Worrying as that may be, it seems that ignorance around the historical Jesus goes deeper than just uninterested agnosticism. According to the survey, under-35s were more likely (25 per cent) than older people to think that Jesus was an altogether fictional character.

Can we deduce that the rampant skepticism of Dawkins and his online following of new atheists has penetrated deeper than we thought?

The survey, conducted by Barna Research on behalf of the EA, HOPE and the CofE, claims that in total, 22 per cent of people think Jesus was a mythical figure, while 17 per cent are unsure whether he was real or not. That’s nearly 40 percent of people who are either unsure or who actively don’t believe in the existence of Jesus.

Bizarrely enough (and perhaps encouragingly), some 43 per cent of English adults also believe in the resurrection, the survey found. If the statistics are accurate, it indicates a massive polarisation about belief in Jesus in the UK.

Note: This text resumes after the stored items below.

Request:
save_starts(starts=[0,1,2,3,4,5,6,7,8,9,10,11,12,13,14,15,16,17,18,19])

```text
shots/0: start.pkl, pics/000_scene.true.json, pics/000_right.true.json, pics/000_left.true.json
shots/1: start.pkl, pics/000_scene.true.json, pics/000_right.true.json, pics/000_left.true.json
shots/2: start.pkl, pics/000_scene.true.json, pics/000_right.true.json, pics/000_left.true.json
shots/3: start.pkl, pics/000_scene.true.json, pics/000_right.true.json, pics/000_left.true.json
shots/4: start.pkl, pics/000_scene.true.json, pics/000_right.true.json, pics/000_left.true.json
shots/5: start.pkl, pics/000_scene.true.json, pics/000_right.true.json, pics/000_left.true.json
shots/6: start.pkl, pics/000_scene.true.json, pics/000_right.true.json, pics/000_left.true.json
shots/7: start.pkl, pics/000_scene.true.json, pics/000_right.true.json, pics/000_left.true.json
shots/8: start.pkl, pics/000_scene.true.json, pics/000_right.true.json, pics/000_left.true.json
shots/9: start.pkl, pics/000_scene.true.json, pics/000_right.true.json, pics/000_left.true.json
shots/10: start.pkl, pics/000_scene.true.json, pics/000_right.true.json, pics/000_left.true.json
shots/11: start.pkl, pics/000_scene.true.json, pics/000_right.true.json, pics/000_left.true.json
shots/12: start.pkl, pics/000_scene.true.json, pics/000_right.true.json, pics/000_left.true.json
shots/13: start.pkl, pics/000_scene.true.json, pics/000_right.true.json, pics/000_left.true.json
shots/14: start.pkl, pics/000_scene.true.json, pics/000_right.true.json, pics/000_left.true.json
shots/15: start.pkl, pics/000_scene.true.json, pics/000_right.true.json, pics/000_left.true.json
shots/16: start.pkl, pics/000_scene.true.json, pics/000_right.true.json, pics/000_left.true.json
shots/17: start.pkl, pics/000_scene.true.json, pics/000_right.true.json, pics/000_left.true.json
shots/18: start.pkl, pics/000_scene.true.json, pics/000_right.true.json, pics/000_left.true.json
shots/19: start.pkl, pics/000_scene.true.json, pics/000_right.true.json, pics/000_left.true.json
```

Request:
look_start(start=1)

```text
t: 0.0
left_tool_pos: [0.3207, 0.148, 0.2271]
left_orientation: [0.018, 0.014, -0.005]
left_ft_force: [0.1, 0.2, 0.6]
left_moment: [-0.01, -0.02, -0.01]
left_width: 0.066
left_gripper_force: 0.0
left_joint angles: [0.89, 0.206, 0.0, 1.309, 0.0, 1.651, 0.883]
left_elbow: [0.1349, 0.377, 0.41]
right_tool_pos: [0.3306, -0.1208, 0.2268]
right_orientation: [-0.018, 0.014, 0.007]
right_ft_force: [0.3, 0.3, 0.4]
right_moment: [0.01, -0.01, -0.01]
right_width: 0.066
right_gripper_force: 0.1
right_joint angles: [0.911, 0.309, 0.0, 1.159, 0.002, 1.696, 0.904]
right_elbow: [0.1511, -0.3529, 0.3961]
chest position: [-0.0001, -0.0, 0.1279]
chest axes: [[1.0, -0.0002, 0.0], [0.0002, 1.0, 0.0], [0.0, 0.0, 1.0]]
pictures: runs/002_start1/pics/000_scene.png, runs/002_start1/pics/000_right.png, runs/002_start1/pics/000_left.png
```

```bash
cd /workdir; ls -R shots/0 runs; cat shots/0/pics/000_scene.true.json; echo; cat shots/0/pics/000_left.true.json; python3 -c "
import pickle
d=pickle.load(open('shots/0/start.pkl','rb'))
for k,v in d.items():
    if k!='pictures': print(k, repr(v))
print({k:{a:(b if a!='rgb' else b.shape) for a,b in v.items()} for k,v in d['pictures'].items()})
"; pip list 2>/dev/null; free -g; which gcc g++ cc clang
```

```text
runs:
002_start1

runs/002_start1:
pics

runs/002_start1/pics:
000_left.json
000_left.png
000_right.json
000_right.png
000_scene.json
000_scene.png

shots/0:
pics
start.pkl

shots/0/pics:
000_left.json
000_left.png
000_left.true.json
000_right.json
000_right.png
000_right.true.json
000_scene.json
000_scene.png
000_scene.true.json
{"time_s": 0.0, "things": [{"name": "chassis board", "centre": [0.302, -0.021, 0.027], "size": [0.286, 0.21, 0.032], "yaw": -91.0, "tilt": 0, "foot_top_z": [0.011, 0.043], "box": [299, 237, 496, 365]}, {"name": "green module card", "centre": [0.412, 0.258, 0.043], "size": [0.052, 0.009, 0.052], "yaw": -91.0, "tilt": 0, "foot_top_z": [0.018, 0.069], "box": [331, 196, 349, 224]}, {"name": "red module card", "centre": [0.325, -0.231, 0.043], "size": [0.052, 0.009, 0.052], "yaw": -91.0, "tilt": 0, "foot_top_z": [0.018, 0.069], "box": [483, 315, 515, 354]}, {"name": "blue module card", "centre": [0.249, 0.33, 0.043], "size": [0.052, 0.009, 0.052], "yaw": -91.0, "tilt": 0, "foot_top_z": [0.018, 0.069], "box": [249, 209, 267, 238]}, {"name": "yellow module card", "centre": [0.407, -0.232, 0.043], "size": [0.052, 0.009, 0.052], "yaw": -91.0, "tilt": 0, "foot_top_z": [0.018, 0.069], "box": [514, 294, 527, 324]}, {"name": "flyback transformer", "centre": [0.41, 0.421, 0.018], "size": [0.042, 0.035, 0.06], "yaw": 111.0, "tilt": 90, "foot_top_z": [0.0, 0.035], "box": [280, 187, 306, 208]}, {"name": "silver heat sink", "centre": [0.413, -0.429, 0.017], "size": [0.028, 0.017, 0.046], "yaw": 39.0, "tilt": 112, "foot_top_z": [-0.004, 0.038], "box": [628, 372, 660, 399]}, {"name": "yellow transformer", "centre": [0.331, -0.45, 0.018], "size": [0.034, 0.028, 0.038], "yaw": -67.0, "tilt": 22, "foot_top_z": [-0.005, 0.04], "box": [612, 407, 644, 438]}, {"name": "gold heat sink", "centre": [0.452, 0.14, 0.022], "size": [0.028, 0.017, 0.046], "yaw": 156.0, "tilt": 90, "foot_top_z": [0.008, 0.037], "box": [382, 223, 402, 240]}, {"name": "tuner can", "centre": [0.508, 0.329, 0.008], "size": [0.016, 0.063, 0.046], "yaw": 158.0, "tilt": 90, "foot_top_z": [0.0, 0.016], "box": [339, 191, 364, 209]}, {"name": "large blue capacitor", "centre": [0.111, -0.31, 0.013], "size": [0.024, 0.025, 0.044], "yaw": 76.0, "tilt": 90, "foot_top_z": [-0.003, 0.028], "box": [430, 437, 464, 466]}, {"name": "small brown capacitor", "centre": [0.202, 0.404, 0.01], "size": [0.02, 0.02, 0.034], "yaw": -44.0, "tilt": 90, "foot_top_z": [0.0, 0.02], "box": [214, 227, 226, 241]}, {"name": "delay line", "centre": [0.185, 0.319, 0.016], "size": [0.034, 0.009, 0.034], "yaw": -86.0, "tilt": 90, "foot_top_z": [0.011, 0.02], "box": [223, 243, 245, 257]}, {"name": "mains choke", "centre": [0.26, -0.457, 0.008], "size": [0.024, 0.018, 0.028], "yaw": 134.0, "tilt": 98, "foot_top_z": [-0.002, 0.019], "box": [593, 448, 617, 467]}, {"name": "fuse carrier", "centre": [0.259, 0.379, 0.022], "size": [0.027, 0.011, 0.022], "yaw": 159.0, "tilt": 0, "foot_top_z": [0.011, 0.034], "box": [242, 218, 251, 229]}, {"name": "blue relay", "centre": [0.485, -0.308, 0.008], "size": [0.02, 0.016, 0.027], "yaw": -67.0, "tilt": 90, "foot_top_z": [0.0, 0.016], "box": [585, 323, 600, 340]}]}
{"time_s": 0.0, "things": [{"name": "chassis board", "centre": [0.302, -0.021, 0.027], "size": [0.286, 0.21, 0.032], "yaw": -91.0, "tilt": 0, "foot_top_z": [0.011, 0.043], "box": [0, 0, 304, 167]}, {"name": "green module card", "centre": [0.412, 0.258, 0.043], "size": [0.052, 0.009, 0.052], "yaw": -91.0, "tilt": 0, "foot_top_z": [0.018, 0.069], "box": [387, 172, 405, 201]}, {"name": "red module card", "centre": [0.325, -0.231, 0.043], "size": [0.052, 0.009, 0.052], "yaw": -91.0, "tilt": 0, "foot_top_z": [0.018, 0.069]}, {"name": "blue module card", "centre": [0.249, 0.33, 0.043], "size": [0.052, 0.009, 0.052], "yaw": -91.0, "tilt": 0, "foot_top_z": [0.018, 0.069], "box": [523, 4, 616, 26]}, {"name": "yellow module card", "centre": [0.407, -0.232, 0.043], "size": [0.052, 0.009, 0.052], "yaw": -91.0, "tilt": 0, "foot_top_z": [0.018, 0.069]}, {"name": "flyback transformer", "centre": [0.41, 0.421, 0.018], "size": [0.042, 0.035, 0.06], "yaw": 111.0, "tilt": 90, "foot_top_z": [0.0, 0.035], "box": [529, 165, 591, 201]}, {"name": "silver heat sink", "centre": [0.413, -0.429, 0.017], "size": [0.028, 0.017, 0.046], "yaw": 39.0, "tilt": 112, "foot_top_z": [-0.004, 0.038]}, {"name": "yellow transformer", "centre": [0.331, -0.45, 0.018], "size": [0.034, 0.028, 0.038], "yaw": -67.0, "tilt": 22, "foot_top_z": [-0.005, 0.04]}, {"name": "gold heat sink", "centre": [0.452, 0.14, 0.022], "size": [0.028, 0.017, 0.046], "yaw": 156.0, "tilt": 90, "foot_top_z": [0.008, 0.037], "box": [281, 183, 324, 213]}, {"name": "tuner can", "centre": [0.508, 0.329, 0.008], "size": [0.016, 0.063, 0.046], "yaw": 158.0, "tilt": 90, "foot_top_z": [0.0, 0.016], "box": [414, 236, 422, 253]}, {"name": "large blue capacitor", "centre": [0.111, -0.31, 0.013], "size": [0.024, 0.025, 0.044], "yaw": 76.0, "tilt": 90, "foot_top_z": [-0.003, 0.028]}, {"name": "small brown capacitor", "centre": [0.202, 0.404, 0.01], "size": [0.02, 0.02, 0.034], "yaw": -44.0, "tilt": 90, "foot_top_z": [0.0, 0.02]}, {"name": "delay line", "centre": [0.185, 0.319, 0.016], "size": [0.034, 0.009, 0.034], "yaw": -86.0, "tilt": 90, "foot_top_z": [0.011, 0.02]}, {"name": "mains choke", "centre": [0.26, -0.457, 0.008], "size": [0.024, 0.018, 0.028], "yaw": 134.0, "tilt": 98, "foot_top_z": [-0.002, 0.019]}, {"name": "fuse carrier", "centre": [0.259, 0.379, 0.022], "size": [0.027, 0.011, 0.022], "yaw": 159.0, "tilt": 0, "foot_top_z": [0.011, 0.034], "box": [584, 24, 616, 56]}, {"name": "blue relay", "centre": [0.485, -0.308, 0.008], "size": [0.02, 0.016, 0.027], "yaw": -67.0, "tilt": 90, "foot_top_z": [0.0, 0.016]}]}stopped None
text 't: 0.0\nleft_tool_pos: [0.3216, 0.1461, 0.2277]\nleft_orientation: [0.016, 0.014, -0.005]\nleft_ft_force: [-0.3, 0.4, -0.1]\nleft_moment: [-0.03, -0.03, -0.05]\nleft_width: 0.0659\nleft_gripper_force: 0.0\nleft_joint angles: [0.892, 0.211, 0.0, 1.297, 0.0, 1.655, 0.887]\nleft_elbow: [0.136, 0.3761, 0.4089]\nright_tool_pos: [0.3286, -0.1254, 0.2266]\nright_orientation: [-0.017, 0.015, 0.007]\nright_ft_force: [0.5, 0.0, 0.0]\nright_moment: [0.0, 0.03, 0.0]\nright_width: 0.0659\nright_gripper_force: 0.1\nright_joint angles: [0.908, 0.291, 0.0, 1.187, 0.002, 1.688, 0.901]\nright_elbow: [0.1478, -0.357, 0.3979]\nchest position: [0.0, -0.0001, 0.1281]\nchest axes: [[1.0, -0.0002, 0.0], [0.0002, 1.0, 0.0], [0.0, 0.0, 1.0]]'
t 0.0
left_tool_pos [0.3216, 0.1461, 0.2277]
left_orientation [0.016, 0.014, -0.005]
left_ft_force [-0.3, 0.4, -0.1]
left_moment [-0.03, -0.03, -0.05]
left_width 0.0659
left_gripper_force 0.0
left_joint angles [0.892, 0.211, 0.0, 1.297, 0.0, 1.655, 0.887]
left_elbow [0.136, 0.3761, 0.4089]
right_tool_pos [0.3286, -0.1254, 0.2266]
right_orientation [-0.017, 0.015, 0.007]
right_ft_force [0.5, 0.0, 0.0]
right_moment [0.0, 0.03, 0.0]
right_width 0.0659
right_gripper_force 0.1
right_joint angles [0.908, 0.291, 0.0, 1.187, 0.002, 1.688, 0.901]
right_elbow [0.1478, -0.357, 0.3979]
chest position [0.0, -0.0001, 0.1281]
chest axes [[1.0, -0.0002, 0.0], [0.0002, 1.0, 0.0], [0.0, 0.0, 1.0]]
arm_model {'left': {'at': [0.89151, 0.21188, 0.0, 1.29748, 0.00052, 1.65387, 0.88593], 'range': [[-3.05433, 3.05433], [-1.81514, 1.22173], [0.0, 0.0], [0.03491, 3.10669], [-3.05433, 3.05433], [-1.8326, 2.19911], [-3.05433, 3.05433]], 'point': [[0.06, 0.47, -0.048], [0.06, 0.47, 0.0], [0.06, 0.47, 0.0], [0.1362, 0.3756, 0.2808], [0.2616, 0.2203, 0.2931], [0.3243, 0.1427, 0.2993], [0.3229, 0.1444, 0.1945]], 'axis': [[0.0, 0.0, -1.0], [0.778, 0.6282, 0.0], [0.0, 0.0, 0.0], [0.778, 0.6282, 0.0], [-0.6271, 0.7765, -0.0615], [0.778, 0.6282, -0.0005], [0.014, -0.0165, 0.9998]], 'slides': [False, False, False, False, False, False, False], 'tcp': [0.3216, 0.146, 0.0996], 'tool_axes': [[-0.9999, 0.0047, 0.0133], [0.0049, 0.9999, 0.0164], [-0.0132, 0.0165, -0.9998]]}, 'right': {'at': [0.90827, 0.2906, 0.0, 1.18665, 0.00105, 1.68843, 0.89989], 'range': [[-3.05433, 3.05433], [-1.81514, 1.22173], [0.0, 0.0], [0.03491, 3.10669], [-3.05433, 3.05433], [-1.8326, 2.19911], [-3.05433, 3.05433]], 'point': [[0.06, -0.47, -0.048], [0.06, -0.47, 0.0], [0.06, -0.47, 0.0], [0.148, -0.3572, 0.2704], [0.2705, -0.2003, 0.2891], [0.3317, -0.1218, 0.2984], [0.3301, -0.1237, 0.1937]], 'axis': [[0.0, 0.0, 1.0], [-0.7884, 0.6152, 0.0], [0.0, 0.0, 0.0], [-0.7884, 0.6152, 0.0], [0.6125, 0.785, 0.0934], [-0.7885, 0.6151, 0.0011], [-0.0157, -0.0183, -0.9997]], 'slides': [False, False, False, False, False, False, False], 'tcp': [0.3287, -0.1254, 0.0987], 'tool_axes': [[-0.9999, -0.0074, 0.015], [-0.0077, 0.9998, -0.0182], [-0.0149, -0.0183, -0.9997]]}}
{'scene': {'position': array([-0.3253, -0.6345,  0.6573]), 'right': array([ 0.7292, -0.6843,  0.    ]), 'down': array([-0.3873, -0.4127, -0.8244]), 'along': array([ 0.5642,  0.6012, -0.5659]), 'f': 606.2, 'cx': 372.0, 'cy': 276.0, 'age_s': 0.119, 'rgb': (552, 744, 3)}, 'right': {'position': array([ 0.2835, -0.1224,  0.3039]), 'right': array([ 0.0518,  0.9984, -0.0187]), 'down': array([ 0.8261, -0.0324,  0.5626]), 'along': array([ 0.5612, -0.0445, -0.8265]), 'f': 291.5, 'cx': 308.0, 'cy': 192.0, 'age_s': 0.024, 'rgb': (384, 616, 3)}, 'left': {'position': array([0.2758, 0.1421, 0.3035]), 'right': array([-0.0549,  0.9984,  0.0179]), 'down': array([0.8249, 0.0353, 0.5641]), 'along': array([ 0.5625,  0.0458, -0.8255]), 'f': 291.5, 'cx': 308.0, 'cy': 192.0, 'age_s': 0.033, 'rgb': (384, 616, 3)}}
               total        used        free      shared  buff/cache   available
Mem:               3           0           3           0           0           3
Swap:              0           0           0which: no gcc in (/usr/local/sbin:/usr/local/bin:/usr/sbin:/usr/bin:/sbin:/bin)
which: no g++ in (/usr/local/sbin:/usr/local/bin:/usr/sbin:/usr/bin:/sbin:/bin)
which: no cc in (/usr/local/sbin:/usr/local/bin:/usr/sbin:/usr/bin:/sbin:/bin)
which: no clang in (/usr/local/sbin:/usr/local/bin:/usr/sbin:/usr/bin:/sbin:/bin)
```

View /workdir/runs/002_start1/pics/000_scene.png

Whatever the survey tells us, it leaves the question of what we do with the 40 percent who have trouble believing in the historical Jesus. If the conversation comes up in the pub… what do you say?

The Case for Christ

It’s relatively simple to make the case for the historicity of Jesus. Firstly, it’s what the vast majority of scholars of the ancient world believe (i.e. the ones who actually research these things, rather than the opinion of an Oxford biologist). We not only have the Gospel accounts of Jesus’ life, but his death by crucifixion is one of the most widely attested events in the ancient world, written about by contemporary historians such as Josephus and Tacitus.

The apostle Paul himself is one of our earliest historical sources. His account of Jesus, passed on to him by eyewitness disciples, were the first to be written down. Our earliest copies of those documents are more plentiful and closer to the time of Jesus than the histories of many major figures of the ancient world (whom the general public seem to have no problem believing in).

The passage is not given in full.